Sunday, December 5, 2010

Number 12 The Death Penalty

I wanted to say a little more about my stance on the death penalty.

Many people have lived under different influences for the bulk of their years , me included, and we all would like to think that our upbringing was of the greatest. We would like to think that our fathers and mothers would never intentionally lead us wrong but as we grow up and move out on our own we must start making decisions for ourselves. We begin experiencing the consequences of our decisions. We then discover that the things our parents taught us don't quite work favorably in the new worlds that we find ourselves entering. We come to many crossroads while on our journeys and discover that there are many more stop signs and yield signs that we were not taught how to negotiate, or perhaps we just had our ears closed.

I do not think that most parents intentionally teach their children wrong, but I think that ,unintentionally, most parents do, including me.

I do not remember ever having conversations at home with the family concerning ethics. We never talked about our purpose in life or what our responsibilities as a citizen was. We learned most of our ethics from going to church and school and just plain ole observation. Oh! lets not forget the TV.

How many people grew up this way? Most families probably were about the same.

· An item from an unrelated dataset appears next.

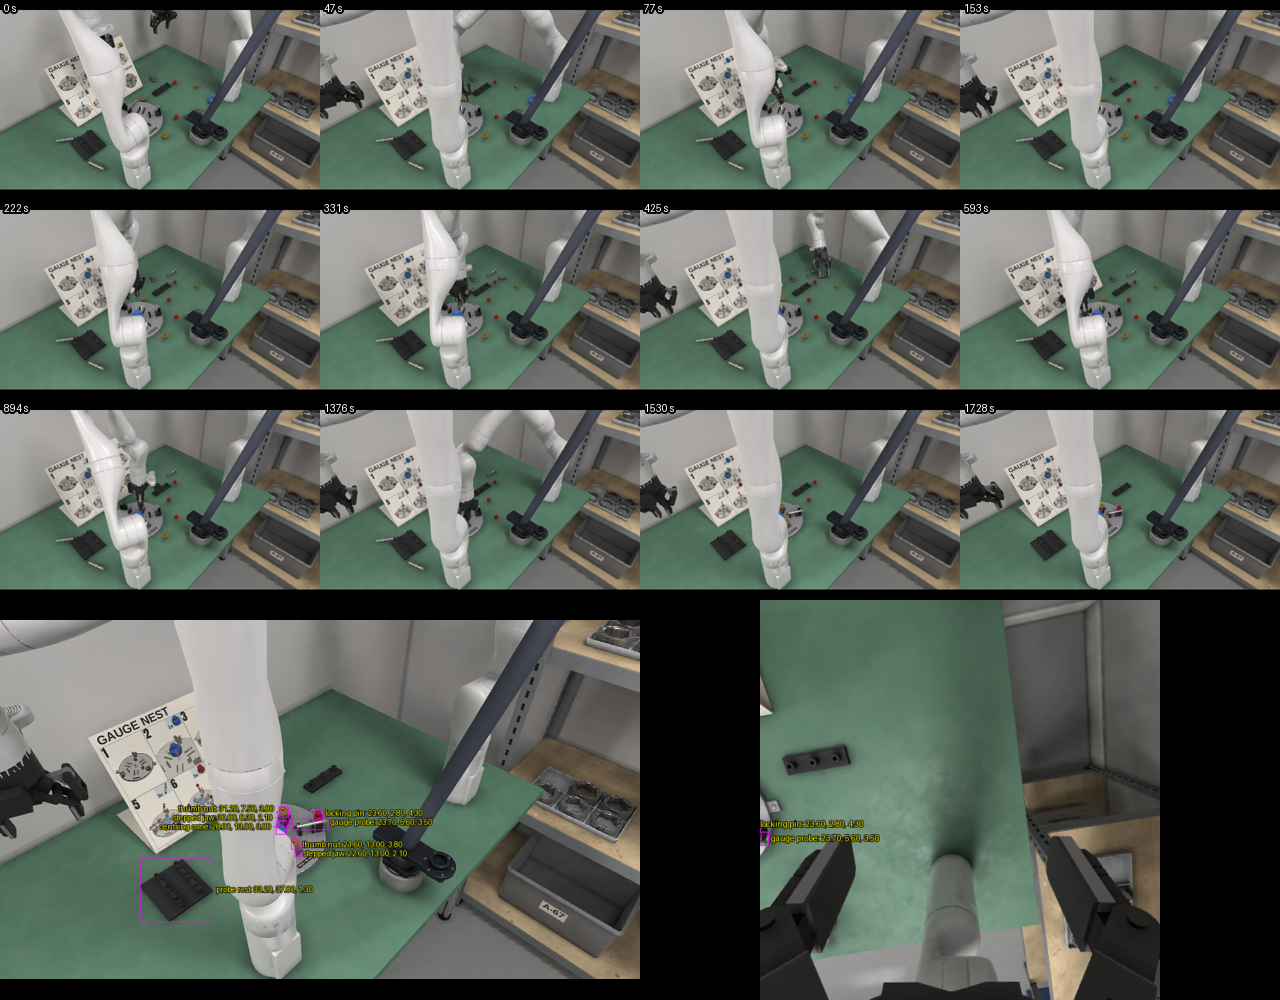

I am not implying that my family life was hard. My father was more the bread winner and the disciplinarian. I don't remember him ever playing with me or my brother or sister. My mother on the other hand, was the greatest. We all knew she loved us. She had a humorous side, a compassionate side, and she always greeted people with a smile and respect, the basic common sense lesson 'do unto others as you would have them do unto you'. I think that if everyone could live their daily lives in this way the world would be so very much better off.

I suppose all of my life experiences has something to do with my views on the death penalty. I am against the death penalty but I do not judge others that are in favor of it.

I know that under certain circumstances I would kill another person that caused me great fear for my life or the life of some other innocent person, especially a friend or family member. I'm not sure that this is justifiable. I feel as though I would feel good about saving innocent lives but I also think I would for the rest of my life toil with my act of killing. I don't think I could ever find peace of mind again.

I hope I'm not killing you kind people for reading my blogs. My wife would love editing all of my writings.